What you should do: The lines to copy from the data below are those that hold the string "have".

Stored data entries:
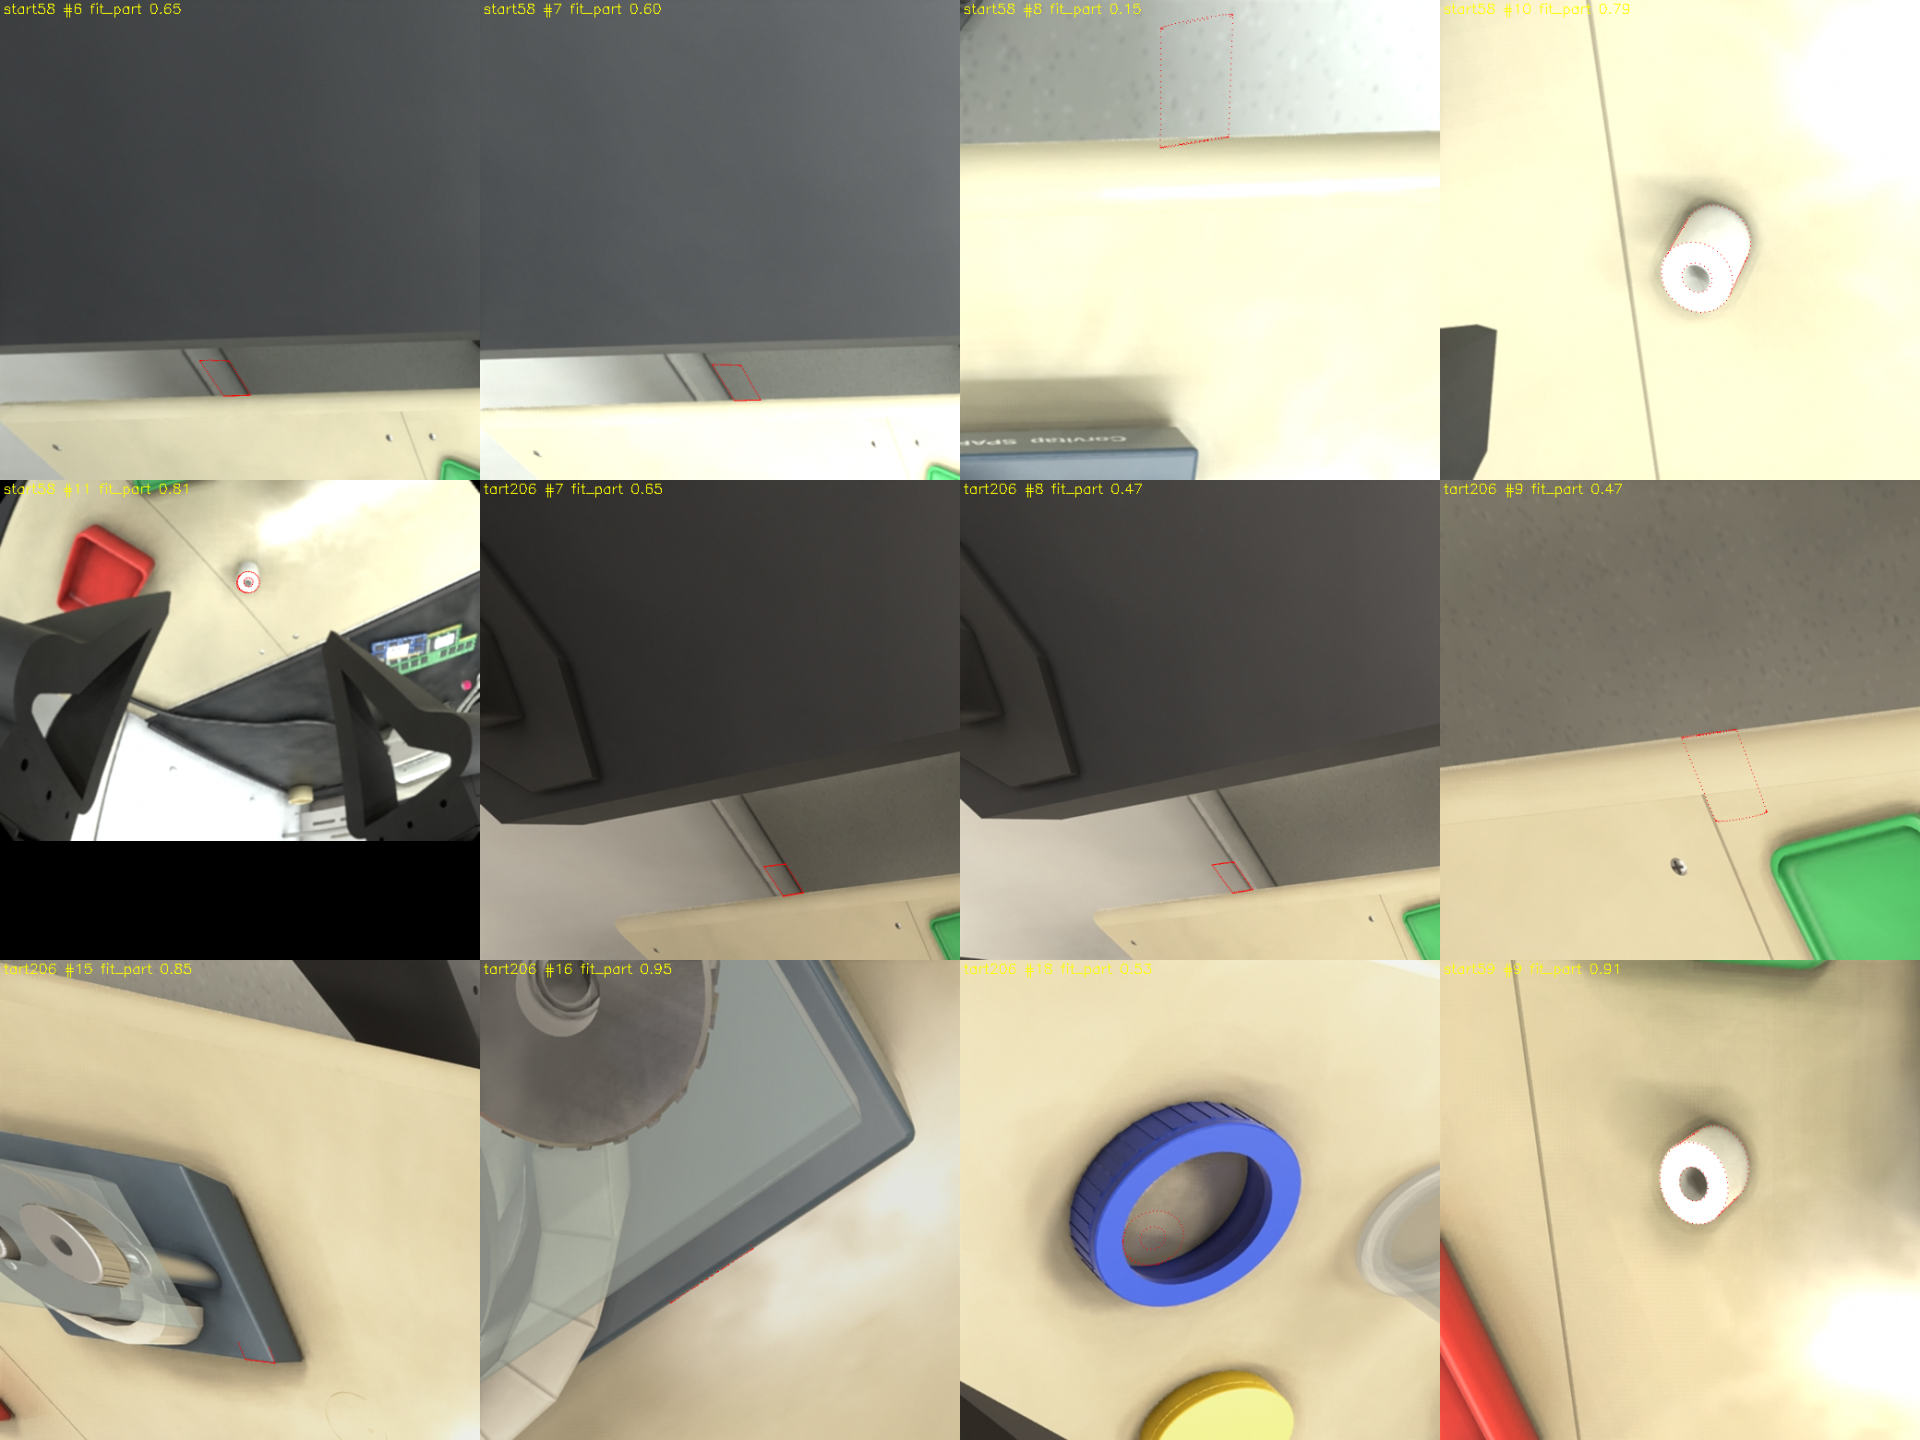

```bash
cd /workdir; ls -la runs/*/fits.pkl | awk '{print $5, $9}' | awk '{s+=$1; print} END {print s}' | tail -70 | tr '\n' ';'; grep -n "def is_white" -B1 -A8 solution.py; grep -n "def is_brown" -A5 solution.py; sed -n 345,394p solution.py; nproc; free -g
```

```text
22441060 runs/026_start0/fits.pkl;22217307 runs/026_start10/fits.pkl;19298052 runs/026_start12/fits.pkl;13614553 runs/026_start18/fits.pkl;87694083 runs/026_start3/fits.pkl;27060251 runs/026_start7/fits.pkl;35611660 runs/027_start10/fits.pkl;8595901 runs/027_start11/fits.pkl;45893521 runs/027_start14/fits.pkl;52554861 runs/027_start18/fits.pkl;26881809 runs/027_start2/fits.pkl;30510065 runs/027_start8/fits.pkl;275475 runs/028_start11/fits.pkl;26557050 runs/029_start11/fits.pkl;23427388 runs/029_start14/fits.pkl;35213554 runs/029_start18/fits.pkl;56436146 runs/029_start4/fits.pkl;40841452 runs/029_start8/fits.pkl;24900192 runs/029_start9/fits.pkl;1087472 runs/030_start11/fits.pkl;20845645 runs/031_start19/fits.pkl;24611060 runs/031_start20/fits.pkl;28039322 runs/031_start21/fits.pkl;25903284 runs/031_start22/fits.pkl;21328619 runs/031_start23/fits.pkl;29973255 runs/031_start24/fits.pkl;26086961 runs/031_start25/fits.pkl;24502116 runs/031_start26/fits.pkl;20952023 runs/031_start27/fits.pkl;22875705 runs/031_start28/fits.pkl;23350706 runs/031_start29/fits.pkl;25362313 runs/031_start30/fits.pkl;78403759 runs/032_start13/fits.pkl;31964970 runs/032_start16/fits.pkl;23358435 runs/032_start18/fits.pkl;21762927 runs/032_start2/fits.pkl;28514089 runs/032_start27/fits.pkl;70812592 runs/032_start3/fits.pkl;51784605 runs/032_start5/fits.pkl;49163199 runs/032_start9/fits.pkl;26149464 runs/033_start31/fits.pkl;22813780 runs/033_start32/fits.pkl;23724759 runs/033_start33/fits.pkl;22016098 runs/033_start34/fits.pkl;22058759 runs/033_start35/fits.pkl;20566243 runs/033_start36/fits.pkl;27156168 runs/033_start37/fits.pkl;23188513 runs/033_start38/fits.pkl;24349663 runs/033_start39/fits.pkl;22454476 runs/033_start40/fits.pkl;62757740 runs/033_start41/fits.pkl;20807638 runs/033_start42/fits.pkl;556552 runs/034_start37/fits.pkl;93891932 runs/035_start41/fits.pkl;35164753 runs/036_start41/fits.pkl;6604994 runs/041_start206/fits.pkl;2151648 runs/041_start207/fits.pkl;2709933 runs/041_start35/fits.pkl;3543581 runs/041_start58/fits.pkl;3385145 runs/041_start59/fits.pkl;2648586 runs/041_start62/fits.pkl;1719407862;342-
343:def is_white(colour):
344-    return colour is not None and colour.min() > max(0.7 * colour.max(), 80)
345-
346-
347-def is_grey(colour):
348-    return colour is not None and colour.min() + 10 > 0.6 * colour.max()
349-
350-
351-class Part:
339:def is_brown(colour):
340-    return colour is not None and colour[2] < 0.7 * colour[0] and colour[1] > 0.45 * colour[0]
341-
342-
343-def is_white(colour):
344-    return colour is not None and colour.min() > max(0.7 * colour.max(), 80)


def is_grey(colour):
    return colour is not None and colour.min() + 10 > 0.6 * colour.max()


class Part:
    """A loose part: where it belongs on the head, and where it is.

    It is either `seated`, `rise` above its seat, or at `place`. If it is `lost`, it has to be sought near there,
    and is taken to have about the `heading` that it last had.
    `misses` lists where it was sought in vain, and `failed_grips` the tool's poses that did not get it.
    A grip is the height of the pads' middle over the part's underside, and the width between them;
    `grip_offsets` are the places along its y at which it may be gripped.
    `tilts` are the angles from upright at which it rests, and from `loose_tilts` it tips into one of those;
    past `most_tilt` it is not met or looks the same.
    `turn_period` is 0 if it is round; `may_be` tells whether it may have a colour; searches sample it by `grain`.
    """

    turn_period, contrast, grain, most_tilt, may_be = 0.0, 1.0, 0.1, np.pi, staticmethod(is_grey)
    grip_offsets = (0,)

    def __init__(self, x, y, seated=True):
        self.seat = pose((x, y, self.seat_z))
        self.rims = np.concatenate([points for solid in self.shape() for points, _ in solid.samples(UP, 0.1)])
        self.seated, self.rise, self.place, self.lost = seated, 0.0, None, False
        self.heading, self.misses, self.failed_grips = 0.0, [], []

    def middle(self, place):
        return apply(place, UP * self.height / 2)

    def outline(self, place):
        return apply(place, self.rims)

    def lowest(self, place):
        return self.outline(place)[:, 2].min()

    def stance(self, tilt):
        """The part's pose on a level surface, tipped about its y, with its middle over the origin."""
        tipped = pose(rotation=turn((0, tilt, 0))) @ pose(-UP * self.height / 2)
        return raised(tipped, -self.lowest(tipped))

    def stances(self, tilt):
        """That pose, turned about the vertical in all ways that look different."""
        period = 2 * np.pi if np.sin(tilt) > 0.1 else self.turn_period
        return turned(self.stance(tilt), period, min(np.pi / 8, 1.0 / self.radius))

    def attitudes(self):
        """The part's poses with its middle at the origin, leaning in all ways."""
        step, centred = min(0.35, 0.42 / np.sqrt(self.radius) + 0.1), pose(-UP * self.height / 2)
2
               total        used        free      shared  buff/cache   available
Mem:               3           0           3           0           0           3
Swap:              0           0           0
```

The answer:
    and is taken to have about the `heading` that it last had.
    `turn_period` is 0 if it is round; `may_be` tells whether it may have a colour; searches sample it by `grain`.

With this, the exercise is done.